Lebih jauh Supaat menjelaskan, saat tinggal di Kota Salatiga , ia bersama dua anak dan istrinya , bekerja sebagai buruh bangunan. Sayang, teman sekerjanya mengincar sang istri yang mungkin ketika itu masih terlihat sexy. " Tahu- tahu mereka menghilang bersama dengan membawa dua anak saya. Kabar terakhir mereka hidup di Jakarta," tukasnya.
Setelah ditinggal istri dan anaknya, Â Supaat kembali ke desa Jombor. Sempat menumpang di rumah kerabatnya, akhirnya ia memilih tinggal di lahan milik adiknya yang merantau ke Sumatera. Untuk makan keseharian, bila memiliki uang dirinya menanak nasi di tungku kayu buatannya. Tapi, semisal tidak memegang uang, dia makan di rumah saudaranya.
Akibat statusnya yang tak jelas itu, Supaat tidak mengenal namanya Bantuan Langsung Tunai (BLT), Program Keluarga Harapan (PKH) mau pun berbagai bantuan lainnya dari negara. Sebab, beragam dana sosial tersebut membutuhkan syarat administrasi yang lumayan ribet. " Saya belum ada kepastian akan kembali lagi ke Salatiga atau menetap di sini," ungkapnya seraya menambahkan di bulan puasa lalu, 30 ekor ayamnya digasak pencuri.
Klarifikasi Pemdes Jombor
Paska menyaksikan nestapa Supaat, saya segera memberitahukan kepada Relawan Lintas Komunitas (Relintas) Kota Salatiga. Di mana, komunitas sosial tersebut sudah berjalan selama tahun ke lima aktif mengurusi para duafa. Berdasarkan kesepakatan pengurus, Supaat akan dijadikan orang tua asuh yang tiap bulan bakal mendapatkan bantuan sembako.

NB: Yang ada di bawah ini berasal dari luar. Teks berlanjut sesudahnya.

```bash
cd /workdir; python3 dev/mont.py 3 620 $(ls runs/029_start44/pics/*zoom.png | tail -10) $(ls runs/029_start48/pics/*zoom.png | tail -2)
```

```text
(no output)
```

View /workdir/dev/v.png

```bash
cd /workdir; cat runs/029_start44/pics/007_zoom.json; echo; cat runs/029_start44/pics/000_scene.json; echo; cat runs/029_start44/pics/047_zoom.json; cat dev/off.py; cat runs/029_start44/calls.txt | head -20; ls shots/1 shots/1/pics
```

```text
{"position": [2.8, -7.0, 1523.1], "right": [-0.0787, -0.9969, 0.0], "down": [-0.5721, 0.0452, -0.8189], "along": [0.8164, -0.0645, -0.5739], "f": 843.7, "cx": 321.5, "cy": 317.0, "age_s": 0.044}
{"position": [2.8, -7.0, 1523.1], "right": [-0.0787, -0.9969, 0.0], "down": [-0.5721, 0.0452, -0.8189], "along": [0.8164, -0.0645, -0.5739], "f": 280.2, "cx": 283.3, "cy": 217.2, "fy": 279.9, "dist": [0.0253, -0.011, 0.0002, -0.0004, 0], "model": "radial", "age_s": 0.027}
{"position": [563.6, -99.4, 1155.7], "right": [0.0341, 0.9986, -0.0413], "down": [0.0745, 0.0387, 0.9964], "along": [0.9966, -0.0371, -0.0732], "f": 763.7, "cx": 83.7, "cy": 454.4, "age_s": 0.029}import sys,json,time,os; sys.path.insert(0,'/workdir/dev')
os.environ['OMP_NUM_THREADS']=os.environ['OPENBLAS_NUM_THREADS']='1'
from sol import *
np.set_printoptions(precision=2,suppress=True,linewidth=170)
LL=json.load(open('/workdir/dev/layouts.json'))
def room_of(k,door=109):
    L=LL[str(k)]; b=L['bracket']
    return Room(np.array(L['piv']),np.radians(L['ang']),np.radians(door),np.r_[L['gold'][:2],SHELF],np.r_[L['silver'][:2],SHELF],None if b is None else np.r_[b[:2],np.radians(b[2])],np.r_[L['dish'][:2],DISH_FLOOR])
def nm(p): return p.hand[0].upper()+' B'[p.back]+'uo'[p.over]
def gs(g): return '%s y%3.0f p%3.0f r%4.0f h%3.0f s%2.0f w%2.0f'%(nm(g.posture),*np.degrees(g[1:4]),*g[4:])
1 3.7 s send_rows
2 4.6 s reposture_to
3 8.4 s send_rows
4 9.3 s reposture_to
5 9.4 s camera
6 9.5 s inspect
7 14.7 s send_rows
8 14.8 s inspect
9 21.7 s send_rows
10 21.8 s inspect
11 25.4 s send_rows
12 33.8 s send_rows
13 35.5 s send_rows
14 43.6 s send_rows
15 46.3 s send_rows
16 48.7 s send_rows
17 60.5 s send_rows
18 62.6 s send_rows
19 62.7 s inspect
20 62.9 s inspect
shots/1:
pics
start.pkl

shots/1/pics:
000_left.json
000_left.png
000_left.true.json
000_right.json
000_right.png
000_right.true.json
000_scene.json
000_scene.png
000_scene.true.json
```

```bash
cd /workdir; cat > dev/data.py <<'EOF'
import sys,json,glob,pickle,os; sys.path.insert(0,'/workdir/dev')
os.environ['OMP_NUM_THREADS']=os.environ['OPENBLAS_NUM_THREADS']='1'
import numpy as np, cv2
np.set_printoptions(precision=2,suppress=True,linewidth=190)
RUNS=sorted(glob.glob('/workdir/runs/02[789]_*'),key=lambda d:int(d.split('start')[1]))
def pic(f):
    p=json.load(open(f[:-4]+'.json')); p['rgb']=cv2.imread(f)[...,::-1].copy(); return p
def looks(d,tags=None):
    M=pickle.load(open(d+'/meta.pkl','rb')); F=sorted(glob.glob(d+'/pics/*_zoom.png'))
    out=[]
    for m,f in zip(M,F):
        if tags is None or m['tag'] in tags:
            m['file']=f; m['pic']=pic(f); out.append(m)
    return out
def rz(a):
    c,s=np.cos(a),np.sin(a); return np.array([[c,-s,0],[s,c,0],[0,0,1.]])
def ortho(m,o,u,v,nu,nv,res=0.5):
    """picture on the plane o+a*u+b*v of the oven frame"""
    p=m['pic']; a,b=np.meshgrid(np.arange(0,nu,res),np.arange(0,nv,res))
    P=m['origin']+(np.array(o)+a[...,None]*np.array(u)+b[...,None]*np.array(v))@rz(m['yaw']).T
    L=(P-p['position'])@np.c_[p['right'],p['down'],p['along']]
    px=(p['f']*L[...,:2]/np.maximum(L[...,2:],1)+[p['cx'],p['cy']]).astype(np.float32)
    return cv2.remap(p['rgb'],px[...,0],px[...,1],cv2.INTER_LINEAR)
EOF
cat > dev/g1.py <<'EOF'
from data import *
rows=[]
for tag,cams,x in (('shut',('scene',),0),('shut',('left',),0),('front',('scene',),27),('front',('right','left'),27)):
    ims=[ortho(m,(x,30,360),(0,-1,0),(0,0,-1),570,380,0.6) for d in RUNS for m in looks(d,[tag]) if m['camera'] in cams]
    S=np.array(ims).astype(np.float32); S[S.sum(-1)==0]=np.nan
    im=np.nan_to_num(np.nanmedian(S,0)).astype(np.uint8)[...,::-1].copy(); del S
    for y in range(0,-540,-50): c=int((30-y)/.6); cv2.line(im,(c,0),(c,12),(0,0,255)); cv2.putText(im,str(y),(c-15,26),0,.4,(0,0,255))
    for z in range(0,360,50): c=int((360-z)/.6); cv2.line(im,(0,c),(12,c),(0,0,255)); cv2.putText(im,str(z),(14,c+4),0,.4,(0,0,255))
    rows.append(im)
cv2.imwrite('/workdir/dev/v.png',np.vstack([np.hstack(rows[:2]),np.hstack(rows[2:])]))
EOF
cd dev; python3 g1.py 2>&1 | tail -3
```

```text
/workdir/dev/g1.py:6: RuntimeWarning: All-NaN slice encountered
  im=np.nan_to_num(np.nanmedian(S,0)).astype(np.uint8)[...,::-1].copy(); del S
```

" Melihat kondisinya yang sangat menyedihkan, kami tengah mempertimbangkan untuk membuatkan rumah sederhana yang layak huni. Sebab, tak mungkin beliau tinggal di lahan terbuka secara permanen ," kata Handoko, Koordinator Tim Bedah Rumah (TBR) Relintas.
Masih terkait dengan Supaat, saya sempat mempostingnya di salah satu grup Facebook dengan mencantumkan tempat tinggalnya. Tujuannya, semisal ada donatur yang tergerak hatinya, bisa langsung ke lokasi. Rupanya, postingan saya menimbulkan kegerahan di kalangan Pemerintah Desa (Pemdes) Jombor. Melalui Makawi, saya diundang ke Balai Desa setempat guna mendapatkan klarifikasi.
Tanpa mengajak relawan, saya pun memenuhi undangan tersebut. Ternyata, pihak Pemdes tengah menggelar rapat dipimpin oleh Kades Jombor Sudarso. Menunggu sekitar 5 menit, saya disuruh masuk ruangan yang didalamnya terdapat sekitar 10 orang. Di sini, Kades menjelaskan tentang keberadaan Supaat serta menyanggah yang bersangkutan tidak tercatat sebagai warga Jombor.